Иерусалимский синдром - страница 21



Вольтуччи. Все, что от нас зависит, мы сделаем. Через окно вылетишь?

Кабалоне. Я не люблю злоупотреблять своими талантами. Долгих прощаний я тоже не люблю. И поэтому отправляюсь подыхать, не медля. Честь имею.


Кабалоне выходит из комнаты.


Паскуэлина. Мы больше с ним не увидимся?

Оле. Думаю, что нет. Я могу еще раз об этом подумать, но это вряд ли что-то изменит. Нет, дорогая, к нам он уже не вернется. Он и сам в этом признался – не приду, не вбегу, не вернусь…

Флориэна. А о каких традициях он говорил?

Вольтуччи. У нас, грешных, две традиции было. По субботам мы танцевали, по воскресеньям играли в преферанс – ничего антигуманного.

Флориэна. Суббота как раз сегодня.

Вольтуччи. Я знаю.

Флориэна. Вы будете сегодня танцевать?!

Джокетто. Если начать успеем. Нам главное успеть начать. А потом видно будет. Может мы, танцуя, завалимся в какое-нибудь потустороннее пространство и громко скажем: «Хэйя! А вот и мы. Не ждали? А мы уже здесь! Бутылку наилучшего коньяка и лимон! И смените пластинку! Поставьте чего-нибудь поэнергичней! Чей это заснувший слон под моими ногами? Оставьте, не будите, я переступлю! Покажу пример моим шатающимся спутникам! Они со мной и мы к вам надолго! Не падайте в обморок, мадам! Вам не идет быть без одежды! Вы разводите голубей, мы неутомимы в ожидании праздника! То ли еще увидите!». А, Инспектор?!

Луболо. Я бы не возражал. Не стал бы отмахиваться, как от кошмара. Только не будет всего этого.

Джокетто. Ну, не будет, так не будет.


Флориэна. А мне можно будет с вами потанцевать?

Джокетто. У нас многое можно. Кроме того, что запрещает Инспектор – вполне строгий, хмурый мужчина с мелкобуржуазной философией прямодушного государственника. Заметила?

Флориэна. Нет! Он добрый.

Джокетто. Добрый?! Нет, я не спорю – люди, вообще, добрые… А пришельцы еще добрее.

Флориэна. Возможно, и добрее. Не мне судить – я их никогда не встречала.

Джокетто. Встретишь… Это не проблема.

Флориэна. Когда?

Джокетто. Не на рассвете, не после плотного завтрака, не в светлое время – практически сейчас.

Флориэна. Значит, Кабалоне их не победит?


Вольтуччи. А ты, Флориэна, хорошо танцуешь?

Флориэна. Плохо.

Вольтуччи. Вот и хорошо, что плохо. Ведь мы тут танцоры хуже некуда. И если бы ты выделялась среди нас своим необыкновенным мастерством, это могло бы разрушить уже давно сложившуюся стройность наших нестройных рядов. А так все будет очень гармонично.

Паскуэлина. Ты меня в общий котел не бросай. Я танцую неплохо. Может быть, даже хорошо.

Луболо. Да ладно тебе дуру гнать. Танцует она хорошо… Что такое хорошо танцевать, я знаю.

Паскуэлина. И что ты еще знаешь?

Луболо. Я тебе поведаю…

Паскуэлина. О скопце Гаэтано и его нетребовательных женщинах? О Рождестве и пришедшейся на него середине запоя?

Луболо. О танцах.

Паскуэлина. Да что ты в них смыслишь?! Как ты вообще находишь в себе право об этом заикаться?!

Луболо. Я не спец и не претендую. Но я видел умеющих танцевать.
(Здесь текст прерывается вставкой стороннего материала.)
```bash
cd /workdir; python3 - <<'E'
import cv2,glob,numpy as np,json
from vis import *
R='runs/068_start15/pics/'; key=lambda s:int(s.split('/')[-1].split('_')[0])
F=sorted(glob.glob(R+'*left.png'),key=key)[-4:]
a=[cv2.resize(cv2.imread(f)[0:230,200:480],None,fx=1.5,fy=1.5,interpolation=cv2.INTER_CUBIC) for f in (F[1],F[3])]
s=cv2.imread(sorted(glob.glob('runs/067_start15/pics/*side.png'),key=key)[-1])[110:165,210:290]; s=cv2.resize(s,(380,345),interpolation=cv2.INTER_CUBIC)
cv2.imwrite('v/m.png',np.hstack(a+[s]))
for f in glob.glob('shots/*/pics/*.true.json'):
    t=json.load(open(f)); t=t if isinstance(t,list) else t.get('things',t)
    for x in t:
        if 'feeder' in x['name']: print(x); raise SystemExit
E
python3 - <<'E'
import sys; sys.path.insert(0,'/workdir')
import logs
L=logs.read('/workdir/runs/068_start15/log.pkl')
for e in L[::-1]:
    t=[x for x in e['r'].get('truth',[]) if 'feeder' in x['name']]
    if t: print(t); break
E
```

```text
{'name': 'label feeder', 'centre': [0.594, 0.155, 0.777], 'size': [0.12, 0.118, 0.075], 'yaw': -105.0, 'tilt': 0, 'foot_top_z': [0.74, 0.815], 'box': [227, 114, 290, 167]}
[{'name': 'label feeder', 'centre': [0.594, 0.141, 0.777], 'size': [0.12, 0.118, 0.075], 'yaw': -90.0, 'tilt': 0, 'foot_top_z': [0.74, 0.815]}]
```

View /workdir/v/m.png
Паскуэлина. В твоей кутузке, на допросе с пристрастием?

Луболо. В театре.

Паскуэлина. В театре?! Ты никогда в жизни не был в театре.

Луболо. Был, милая, был. По работе, но был. И видел.

Паскуэлина. Кого ты там видел? Нарумяненных цыган, пьяных медведей?

Луболо. Кайова. Индейцев кайова.

Паскуэлина. Не по моей вине, но разговор уходит куда-то под откос. Индейцы – это уже чересчур… И что они там делали?

Луболо. Выступали. У них был юбилейный концерт, посвященный годовщине смерти некоего видного вождя. Я смотрел, они танцевали – Пляску Солнца в круглой роще, Пляску Солнца на Волчьей реке, Пляску Солнца в зарослях китайской вишни… И как!